In stage magic, a force is a method of controlling a choice made by a spectator during a trick. Some forces are performed physically using sleight of hand, such as a trick where a spectator appears to select a random card from a deck but is instead handed a known card by the magician. Other forces use equivocation (or "the magician's choice") to create the illusion of a free decision in a situation where all choices lead to the same outcome.

==Equivocation==
Equivocation (or the magician's choice) is a verbal technique by which a magician gives an audience member an apparently free choice but frames the next stage of the trick in such a way that each choice has the same end result.

An example of equivocation can be as follows: A performer deals two cards on a table and asks a spectator to select one. If the spectator chooses the card on the left, the performer will hand the card to the spectator. If they pick the card on the right, the performer will take that card as his own and have the other card be the spectator's. In either case, the spectator receives the intended card.

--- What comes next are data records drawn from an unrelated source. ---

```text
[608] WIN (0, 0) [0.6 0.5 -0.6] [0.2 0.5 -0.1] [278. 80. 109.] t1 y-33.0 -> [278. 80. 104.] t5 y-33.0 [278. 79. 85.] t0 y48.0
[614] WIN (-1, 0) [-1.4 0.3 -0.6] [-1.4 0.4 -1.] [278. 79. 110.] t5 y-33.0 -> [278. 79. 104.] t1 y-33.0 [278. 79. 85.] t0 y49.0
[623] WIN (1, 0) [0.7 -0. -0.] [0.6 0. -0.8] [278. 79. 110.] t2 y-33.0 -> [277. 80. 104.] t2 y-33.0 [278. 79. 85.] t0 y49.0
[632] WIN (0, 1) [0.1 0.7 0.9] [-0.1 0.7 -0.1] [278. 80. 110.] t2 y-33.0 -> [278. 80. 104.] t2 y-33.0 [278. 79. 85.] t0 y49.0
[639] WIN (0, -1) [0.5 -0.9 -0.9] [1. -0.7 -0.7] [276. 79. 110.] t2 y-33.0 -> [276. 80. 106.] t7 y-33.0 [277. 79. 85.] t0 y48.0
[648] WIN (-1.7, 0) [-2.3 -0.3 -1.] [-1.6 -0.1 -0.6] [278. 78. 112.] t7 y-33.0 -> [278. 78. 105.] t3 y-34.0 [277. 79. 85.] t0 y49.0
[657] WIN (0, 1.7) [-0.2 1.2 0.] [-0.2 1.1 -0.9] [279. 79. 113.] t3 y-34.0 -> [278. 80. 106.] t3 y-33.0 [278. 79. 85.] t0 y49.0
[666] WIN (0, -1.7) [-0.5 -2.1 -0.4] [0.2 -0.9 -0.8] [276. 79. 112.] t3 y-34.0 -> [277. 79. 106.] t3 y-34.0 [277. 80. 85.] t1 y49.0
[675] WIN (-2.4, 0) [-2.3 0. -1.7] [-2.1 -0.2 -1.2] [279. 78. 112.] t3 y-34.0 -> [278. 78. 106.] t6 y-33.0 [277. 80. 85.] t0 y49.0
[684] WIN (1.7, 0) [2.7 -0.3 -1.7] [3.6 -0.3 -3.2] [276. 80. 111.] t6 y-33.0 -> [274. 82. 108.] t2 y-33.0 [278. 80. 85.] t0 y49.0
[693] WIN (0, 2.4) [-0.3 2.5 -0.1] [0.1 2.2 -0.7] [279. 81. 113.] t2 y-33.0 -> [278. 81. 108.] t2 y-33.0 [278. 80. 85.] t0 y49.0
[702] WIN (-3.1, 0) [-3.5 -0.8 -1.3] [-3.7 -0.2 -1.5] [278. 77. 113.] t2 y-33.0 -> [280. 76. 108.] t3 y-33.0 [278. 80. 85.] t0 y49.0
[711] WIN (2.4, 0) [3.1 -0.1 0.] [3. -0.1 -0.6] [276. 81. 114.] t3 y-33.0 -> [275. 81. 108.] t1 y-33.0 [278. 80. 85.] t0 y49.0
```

One particularly widely used form of equivocation uses books, and is known by its own name, the book test.

==Effectiveness==
The effectiveness of equivocation involves the "information gap" between what the spectator knows and what the spectator thinks he knows. In the magician's force, the spectator does not know anything about what will happen to the two cards he initially selects. However, the spectator thinks that he is making a free choice in an otherwise scripted sequence of moves.

Equivocation tends to lose its effectiveness if repeated in the same context, since the spectator gains more information from one performance to the next, thereby shrinking the information gap. For example, a spectator may wonder why his choice was kept in some cases and discarded in others.